South Coast playoff appeal had too much to overcome
Steve Fryer column: Notes about the CIF State football championship games, and the AD changes at JSerra and Orange Lutheran.
Taking a look around Orange County high school sports:
• The South Coast League's appeal of its continued placement in the Pac-5 Division for football playoffs was rejected for two reasons: geography, as there is no comparable league in the area that fits into the Pac-5's high level of quality and there is no league in which the South Coast would be a competitive fit; and the South Coast's small number — three — of guaranteed playoff entries. If that new eight-team Inland Empire League, with its four guaranteed playoff entries, replaced the South Coast in the Pac-5, there would be no at-large berth available for a fourth-place team in the Trinity League. That No. 4 Trinity team often is going to be a team in the Pac-5 top 10 in the coaches' poll, and usually that No. 4 Trinity team is as good as or better than the Nos. 2 or 3 teams in the Moore or Sunset leagues.
• Don't expect the CIF State Football Championship Bowl Games to be at The Home Depot Center in December. The Carson site and the Coliseum are the only Southern California venues to submit bids for this year's games.

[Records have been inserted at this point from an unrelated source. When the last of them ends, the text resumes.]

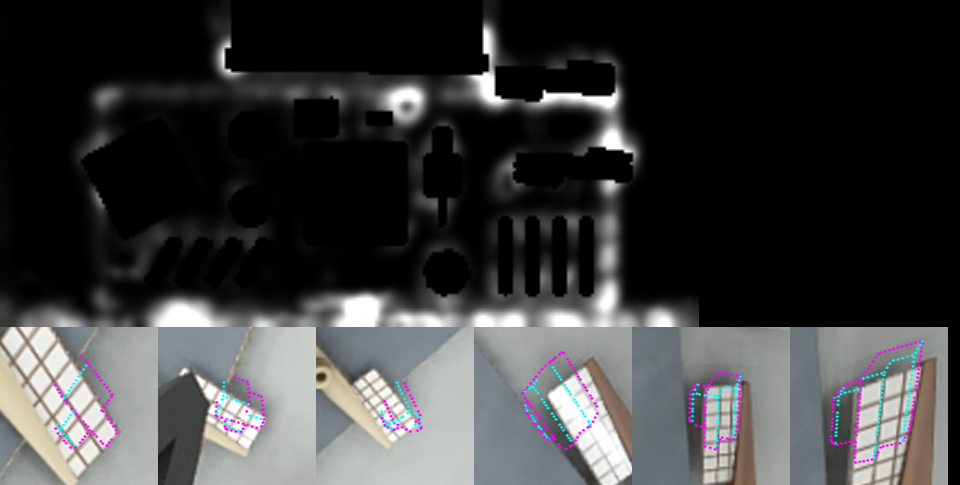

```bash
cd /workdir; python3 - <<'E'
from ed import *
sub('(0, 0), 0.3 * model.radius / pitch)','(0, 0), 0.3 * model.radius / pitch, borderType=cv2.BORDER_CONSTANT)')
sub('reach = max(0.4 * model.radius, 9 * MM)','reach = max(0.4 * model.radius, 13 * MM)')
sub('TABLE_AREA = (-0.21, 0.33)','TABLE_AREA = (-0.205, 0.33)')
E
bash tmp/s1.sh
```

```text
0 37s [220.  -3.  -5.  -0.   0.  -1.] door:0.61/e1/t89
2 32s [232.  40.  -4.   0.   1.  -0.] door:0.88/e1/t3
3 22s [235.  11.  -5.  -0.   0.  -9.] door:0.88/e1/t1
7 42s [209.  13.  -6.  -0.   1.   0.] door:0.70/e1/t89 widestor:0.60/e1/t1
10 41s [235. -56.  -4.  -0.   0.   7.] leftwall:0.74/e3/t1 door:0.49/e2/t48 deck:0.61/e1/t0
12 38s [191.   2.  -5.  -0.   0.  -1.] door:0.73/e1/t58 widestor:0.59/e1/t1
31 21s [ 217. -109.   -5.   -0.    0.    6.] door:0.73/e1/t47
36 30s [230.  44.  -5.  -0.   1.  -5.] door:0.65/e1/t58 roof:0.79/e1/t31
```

But the most acceptable bid likely will come from Bakersfield College, Cal Poly San Luis Obispo, San Jose State, Stanford or UC Davis.
• CIF State attorney Diane Marshall-Freeman informed the CIF-Southern Section office of the precarious legal position the proposal to split private/parochial and public schools into separate playoff divisions would take, and that should convince CIF-SS Council voters that the proposal is unworkable. The proposal, in principle, has merit. But the Century League administrators who created it didn't take into account the awful timing of bringing it forward in the midst of the CIF-SS's scheduled playoff groupings reworking period, and they didn't see counsel to determine if the proposal could withstand legal scrutiny.
• JSerra principal Tom Waszak won't say why Pete Manarino is no longer the school's athletic director. It seems unusual that Manarino's departure has occurred two-thirds of the way through his second year as JSerra's athletic director. JSerra football coach Jim Hartigan is the interim AD. (Click here to read story)
• Conspiracy nuts might think the upcoming departure of Orange Lutheran athletic director T.J. Ragan is connected to the wrath Lutheran incurred after a half-dozen football players transferred to the school almost simultaneously. But all Ragan is doing is taking a strength and conditioning job, his passion, at the conclusion of this school year at Valor Christian in Highland Rancho, Colo., where friend Rod Sherman is the athletic director. Lutheran principal Gregg Pinick said Lancers football coach Jim Kunau will not resume the AD duties he held for a while, as running Lutheran's football program is enough responsibility.
• Memorial services for Kathy Lappin, the grand dame of Loara athletics, drew 250 on Friday. She was the mother of Loara baseball coach Dave Lappin and Loara football coach Dean Lappin, grandmother of former county athlete of the year Lauren Lappin and former Loara quarterback Archie Lappin, and a friend and supporter of Saxons athletics for decades.
• Mike Rangel does a great job creating and managing all-star basketball events, but he might want to review having eighth-grade all-star games, for boys and girls, as part of the event as they were for the Roundball Extravaganza this past weekend. That might have been too much. Listing the high school destinations of the eighth-graders, as part of pregame publicity, was too much.
• Rangel's next project is the Orange County All-Star Games, April 26 at Ocean View High. Rangel, who runs the PlyoCity training program that is used by top pro athletes and many of the county's better high school teams, joined forces a couple of years ago with the Costa Mesa Kiwanis Club that ran the charity event for decades. The event was running out of gas when Rangel entered the scene and jump-started it, and his decision of creating boys and girls small-schools all-star games as part of the event was a great idea.
• Although they are not allowed to, promoters of the Collision Scholastic Hoops Jam, an all-star basketball event Saturday at Ocean View, are still referring to the teams as City and Southern Section teams. Look for that practice to end by tipoff.
• JSerra's baseball players were happy about beating Mater Dei for the first time Friday when the Lions got a 2-0 victory as pitchers Grahamm Wiest and Roarke Anderson combined on a two-hitter. Just as pleased must have been JSerra coach Brett Kay, who was an All-County catcher at Mater Dei. Last year, JSerra's first varsity baseball season, the Lions were swept in three games against Mater Dei.